Published November 25, 2013

Bruce Springsteen has released a lyric music video for "High Hopes" and announced that an album of the same name will be released on January 14, 2014. The album is currently available for preorder at http://smarturl.it/highhopes.

Backed by a New Orleans style drum beat, "High Hopes" is a hard rocking tune with Springsteen growling, a full horn section blasting, and Rage Against The Machine's Tom Morello playing hard edged funky guitar parts. It was recorded in Sydney, Australia, at a time when Morello was filling in for Steven Van Zandt on Springsteen's tour. "High Hopes" was written by Tim Scott McConnell in 1987 and re-recorded three years later with his band The Havalinas. Springsteen recorded the song with The E Street Band for his Blood Brothers EP in 1995, and has now re-recorded it for this new upcoming album called High Hopes.

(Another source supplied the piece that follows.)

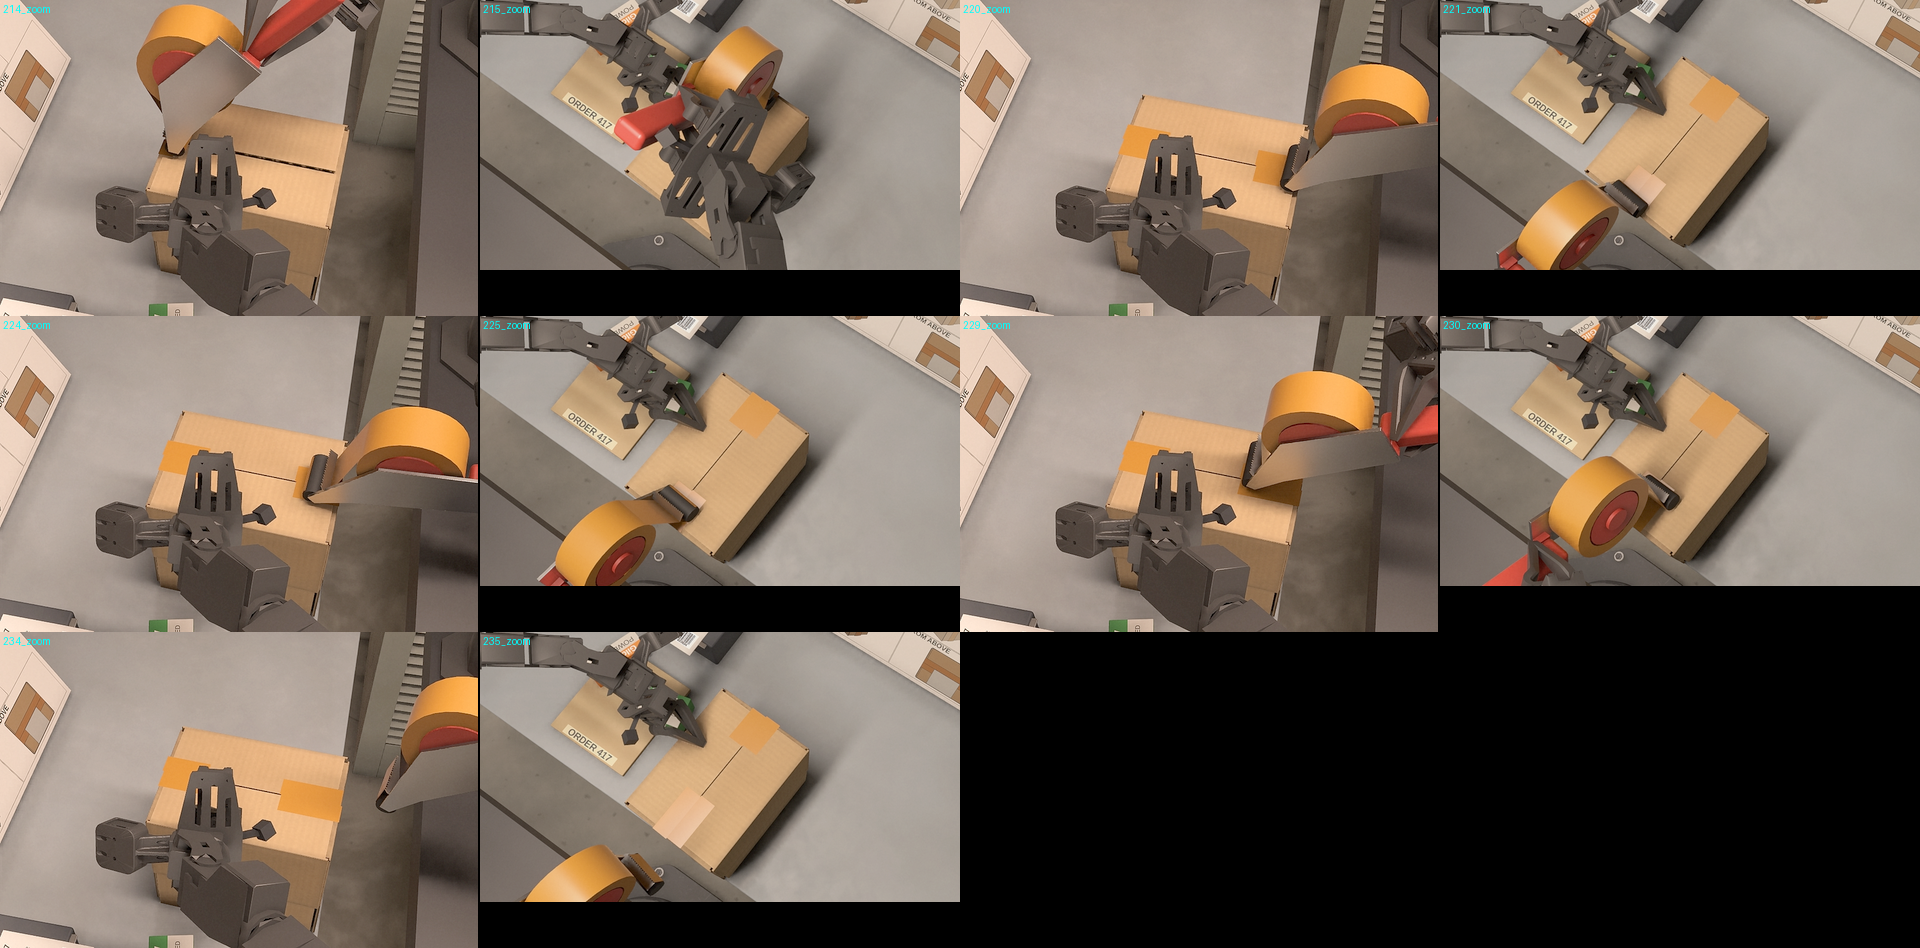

Much like Sprinsteen's 2012 album, Wrecking Ball, there will be a few old songs mixed in with the new songs. Springsteen fans will recognize "The Ghost of Tom Joad" (featuring Tom Morello, who also famously played the song in Rage Against The Machine), and "American Skin (41 Shots)." Springsteen released a video for "Dream Baby Dream" which will also appear on the album. On his official website, Springsteen shared the liner notes to the upcoming album:

I was working on a record of some of our best unreleased material from the past decade when Tom Morello (sitting in for Steve during the Australian leg of our tour) suggested we ought to add “High Hopes” to our live set. I had cut “High Hopes,” a song by Tim Scott McConnell of the LA based Havalinas, in the 90′s. We worked it up in our Aussie rehearsals and Tom then proceeded to burn the house down with it. We re-cut it mid tour at Studios 301 in Sydney along with “Just Like Fire Would,” a song from one of my favorite early Australian punk bands, The Saints (check out “I’m Stranded”). Tom and his guitar became my muse, pushing the rest of this project to another level. Thanks for the inspiration Tom.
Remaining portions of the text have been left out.